AGI, nanobots, fully autonomous self driving cars, cancer cures and aging cures, significant life extension, etc are all a long way off. Decades.
I’m not saying they’ll never happen, of course, just that we’re a long time away from them. I see way too many people thinking that these things are around the corner, and it makes me sad.
With regards to life extension especially (since i see a looooot of people think they personally will get to live forever), the odds of biotech and medicine advancing in our lifetimes to the extent that it facilitates biological immortality and indefinitely extended lifespans is slim to none at best. Go ask the actual experts if you don’t believe me.
The most we will see in our lifetimes is increased HEALTHspan, and tbh even that is iffy since we don’t even know if we will get even that.
In my opinion the first generations to experience significantly extended lifespans and age reversal probably haven’t been born yet. That’s how long i think it’s going to take.
Counterpoint: in December of 1903, the New York Times ran an opinion piece saying that Man wouldn’t unlock the secret of flight for at least a million years. 9 days later, the Wright brothers flew their first prototype airplane.
So, you know. Don’t count out those hidden breakthroughs.
AGI, nanobots, fully autonomous self driving cars, cancer cures and aging cures, significant life extension, etc are all a long way off.
Few of these have really been proven possible, much less an expected time-frame.
AGI: We are no nearer to artificial self-awareness with LLMs and other approaches than when AI research began in the 1950s.
nanobots: We have the ability to print parts at that scale but material properties are very, very different at that scale. Heat dissipation is a real problem.

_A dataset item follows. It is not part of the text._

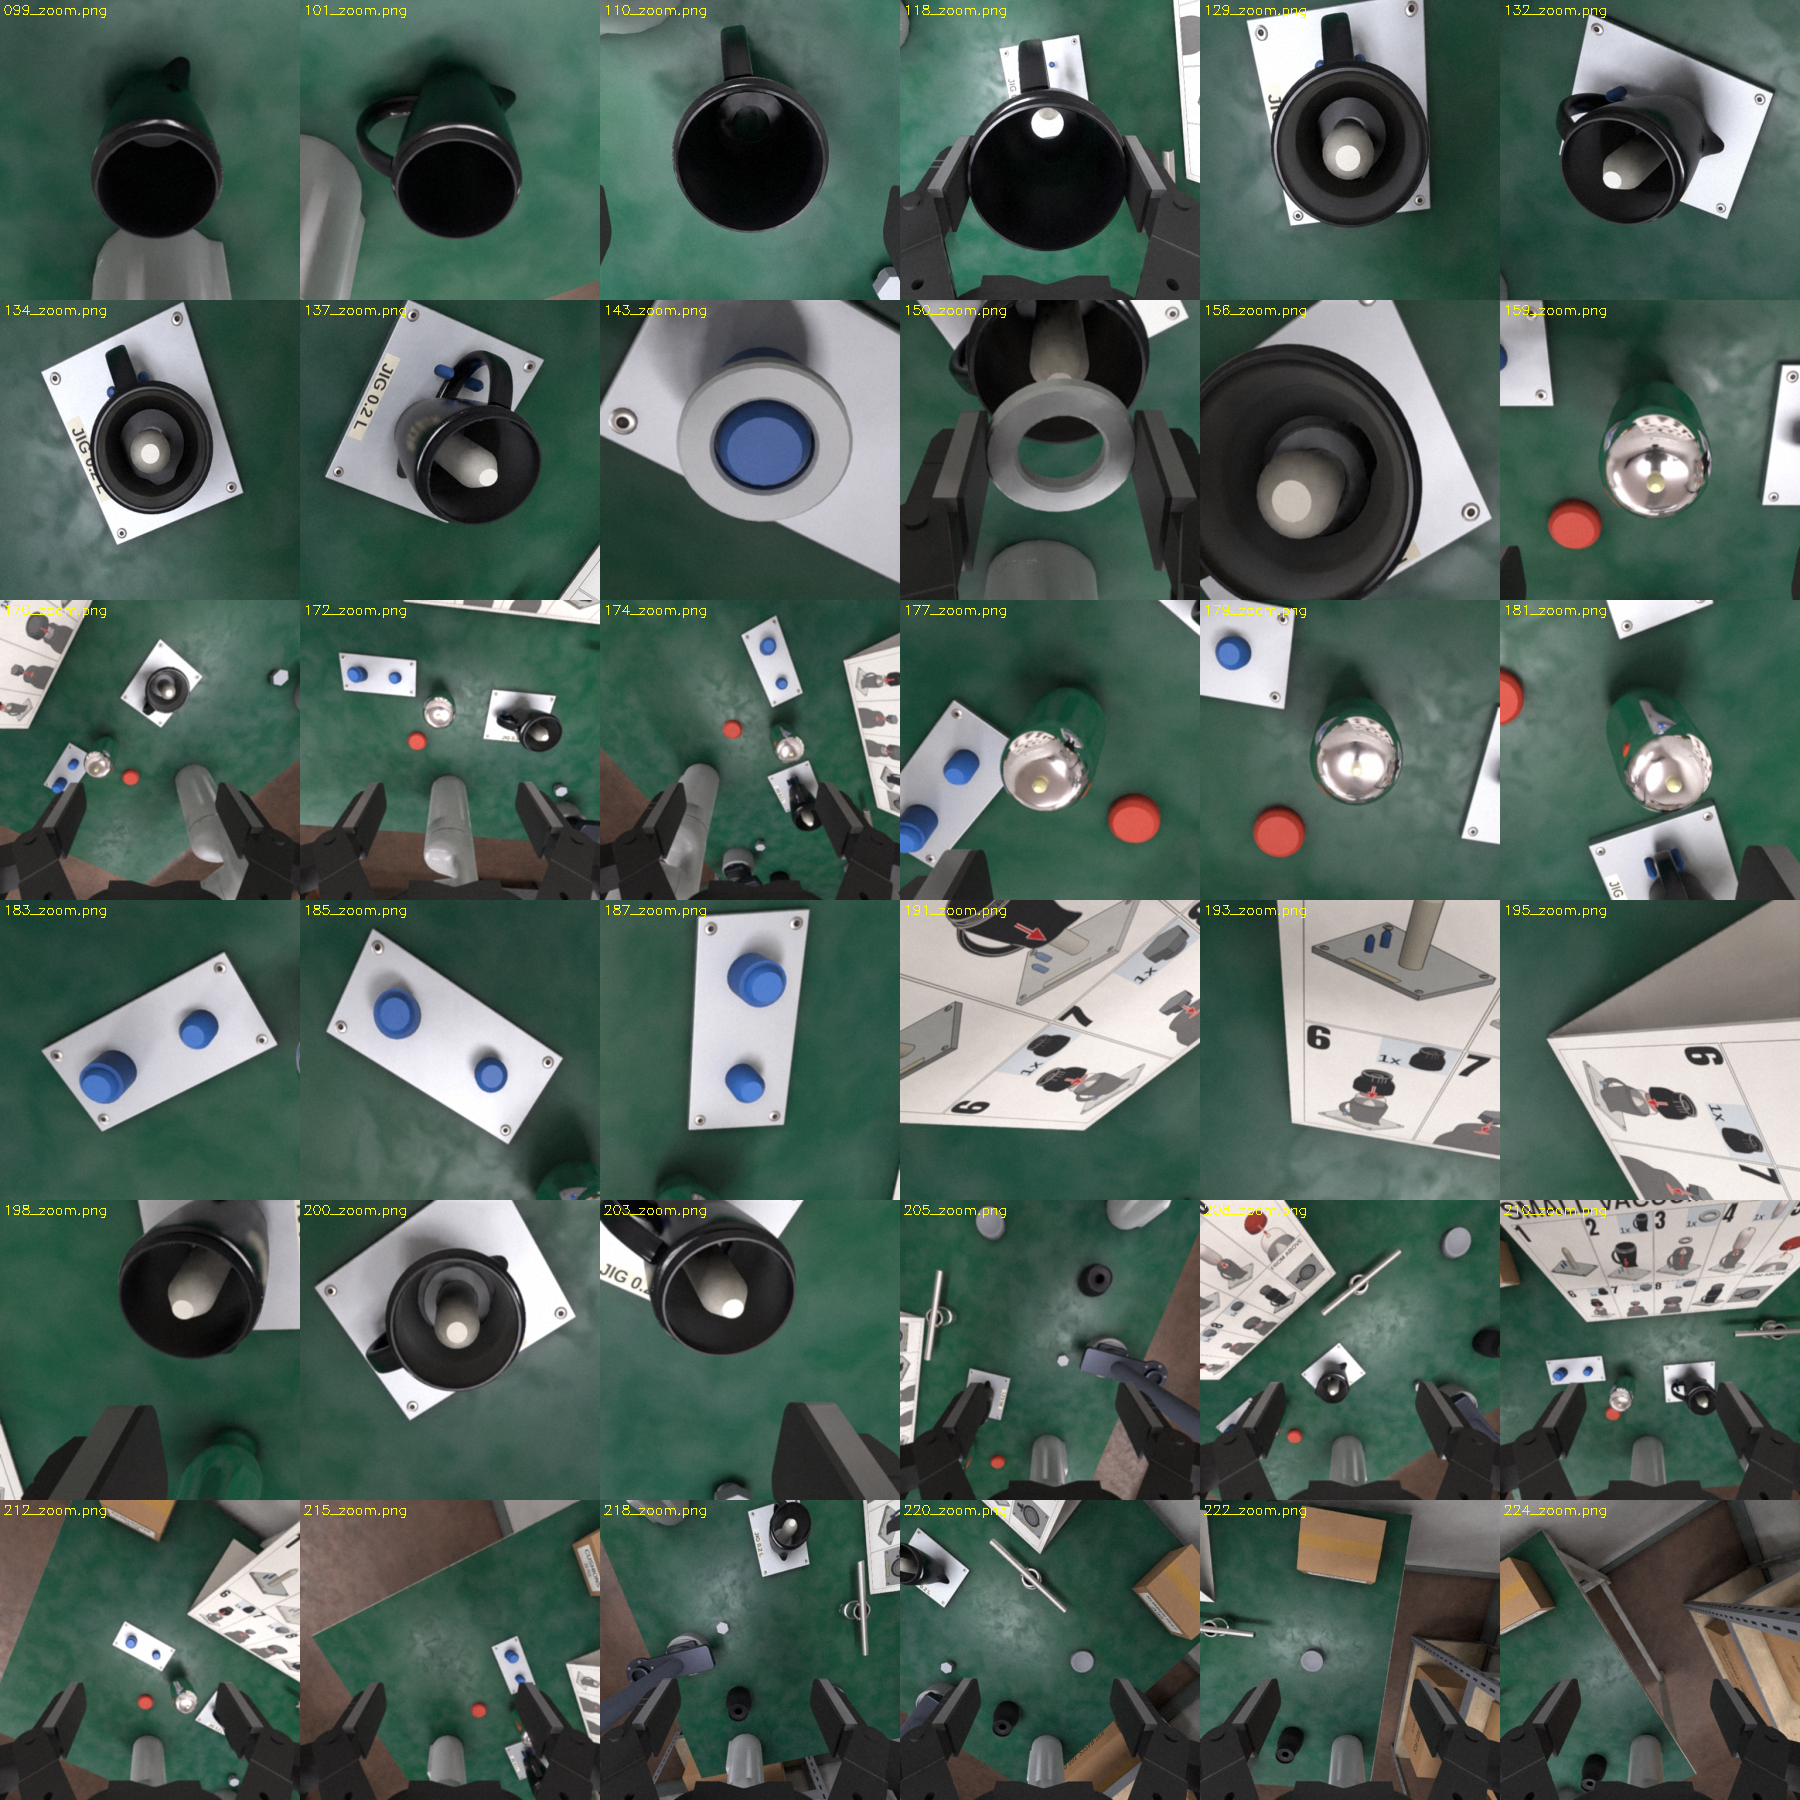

Fully autonomous self driving cars: This is a subset of no self-awareness in AI.
Cancer cures: Here is where I disagree. The progress in combating the thousands of individual types of cancer in the past 50 years is astounding and the pace is increasing.
Also factor in that more people end up needed treatment for cancer because a: they live longer and b: the massive reductions in other causes of death means more people who would have died in past generations from other things live long enough for cancer to develop.
aging cures: Quality of life as we age has improved greatly but
significant life extension: yes, it seems 120ish is hard coded as the terminal age and we still don’t know if we can alter that.
SF is great in that it can show possible futures but it is not prediction.
Maybe that’s because we are heading more towards a dystopian future.
-We are heading towards a climate crisis where ecosystems will collapse, war will be fought for water sources, massive influx of refugees will head towards the north, food will be scarce, energy prices skyrocket and only the richest among us will be able to preserve their lifestyle.
-Liberty will be more restricted, technology allows surveillance on a massive scale and AI prediction of crime will make you think twice before jaywalking.
-Neo capitalism and profit extraction at all cost leads to people being sucked dry. Everything from housing, education, healthcare, energy become unaffordable for most yet profitable for the few. Who cares if no one lives in shiny condos as long as market prices keep rising. Who cares if most can’t afford an operation as long as the one who does spend million. Who cares if education is for the rich that will preserve the oligarchy.
-war is more dangerous than ever for civilians, robots and drones are controlled by AI. War crimes are not even noted, they would have died of hunger or thirst anyway.
-Authoritarism and small dominions rules over the world, any warlords can buy a swarm of deadly robots as long as you ship your primary resources.
I kind of wish there was more emphasis on making the best out of what is currently possible instead of waiting around for scientific and technological breakthroughs that will take an indeterminably long period to come to fruition, if they do at all.
I guess I’m so used to hearing about distant solutions to present-day problems and I never hear much about how these problems could be addressed today (although in some cases, like with climate change, this inevitably involves things like lifestyle changes and societal restructuring, which themselves can seem equally like hopium).
Cancer cures are coming thick and fast.
The HPC vaccine for instance has meant that anyone under about 25 in my country has an insanely low chance of getting cervical cancer and reduced risk of some other cancers.
More generally, in the past 40 years cancer ten year survival rates have doubled.
I think people still make the mistake of thinking of cancer like it’s a single condition. There are loads of different types of cancers, so loads of different ‘cancer cures’ are needed.